Starting from scratch by sowing a new lawn can sometimes be the best option for a bigger garden. However achieving your perfect lawn can take some time, and requires good preparation and choosing the right seed. Here are some simple guidelines to help you get started.
What You’ll Need:
Choosing the right lawn seed for your lifestyle
Does the grass always seem greener next door? That’s probably because they have a different grass variety to your own. Choosing grass seed can seem confusing, so start by considering how you plan to use your lawn. Then factor in the basic conditions in your garden and you’re ready to select your seed with confidence.

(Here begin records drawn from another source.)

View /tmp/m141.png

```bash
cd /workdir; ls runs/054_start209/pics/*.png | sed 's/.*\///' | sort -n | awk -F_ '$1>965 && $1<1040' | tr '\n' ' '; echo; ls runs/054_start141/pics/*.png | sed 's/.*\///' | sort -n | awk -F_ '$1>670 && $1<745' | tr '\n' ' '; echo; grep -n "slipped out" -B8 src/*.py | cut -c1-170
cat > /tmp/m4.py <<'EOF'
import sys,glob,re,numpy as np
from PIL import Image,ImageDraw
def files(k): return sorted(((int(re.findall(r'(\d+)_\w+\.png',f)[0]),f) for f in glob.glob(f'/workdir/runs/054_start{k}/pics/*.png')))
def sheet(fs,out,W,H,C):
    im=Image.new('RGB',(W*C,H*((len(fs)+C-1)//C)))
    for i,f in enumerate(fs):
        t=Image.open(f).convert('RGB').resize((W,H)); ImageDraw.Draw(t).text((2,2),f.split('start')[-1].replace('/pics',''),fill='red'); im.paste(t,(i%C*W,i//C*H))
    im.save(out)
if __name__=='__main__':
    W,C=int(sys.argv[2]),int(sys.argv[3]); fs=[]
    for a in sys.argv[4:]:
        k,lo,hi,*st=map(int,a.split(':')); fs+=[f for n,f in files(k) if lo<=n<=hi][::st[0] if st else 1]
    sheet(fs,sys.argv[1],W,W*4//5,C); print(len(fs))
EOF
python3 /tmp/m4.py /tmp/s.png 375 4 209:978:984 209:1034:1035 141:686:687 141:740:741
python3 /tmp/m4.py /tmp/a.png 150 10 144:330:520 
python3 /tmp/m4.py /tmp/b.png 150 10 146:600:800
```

Everyday lawns: Lawn seed with ryegrass
Need hardwearing grass for recreational use? Choose a lawn seed mix with added ryegrass. This is ideal for lawns where children play, dogs run, etc. It is resilient and will give you good colour all year round.
For a top-quality finish on a picture lawn, choose a premium lawn grass seed mix. This offers a blend of the best varieties of the UK’s natural grasses. It will require higher maintenance but will look superb if treated gently.
Shady lawn: Seed mixture
If your lawn is in shade for much of the day, a special shady lawn grass mixture is ideal. These mixes are carefully chosen as they can survive in difficult areas. Although they are very hardy, you will still have to give your lawn care and attention.
How to sow your own lawn
When sowing a new lawn from scratch, spring and autumn are the best seasons. To achieve some great results you will need to do a bit of planning.
Step 1: Find out how much seed you need
Measure out the proposed lawn area. The easy way is to work out a one-metre pace and then walk the area – e.g. 10m x10m = 100m2. Sowing application rates are mostly 35 grams of seed per square metre, but check the packaging for details. It is better to buy too much rather than too little; you can always use the surplus to reseed any thin patches next season.
Step 2: Prepare the soil
Dig over the soil (the top 2-4 inches) to break down any compaction and help to increase beneficial bacterial levels. Remove stones, weeds and roots as you go along. You can add some soil conditioner to improve the soil and encourage a thicker, greener lawn. If your soil has too much clay you can also mix in some fresh soil. Now you need to level the surface of the soil using a rake to help create an even surface. It is not essential to create a dead flat area at this time, as any small irregularities can be smoothed with a top dressing once the grass has established.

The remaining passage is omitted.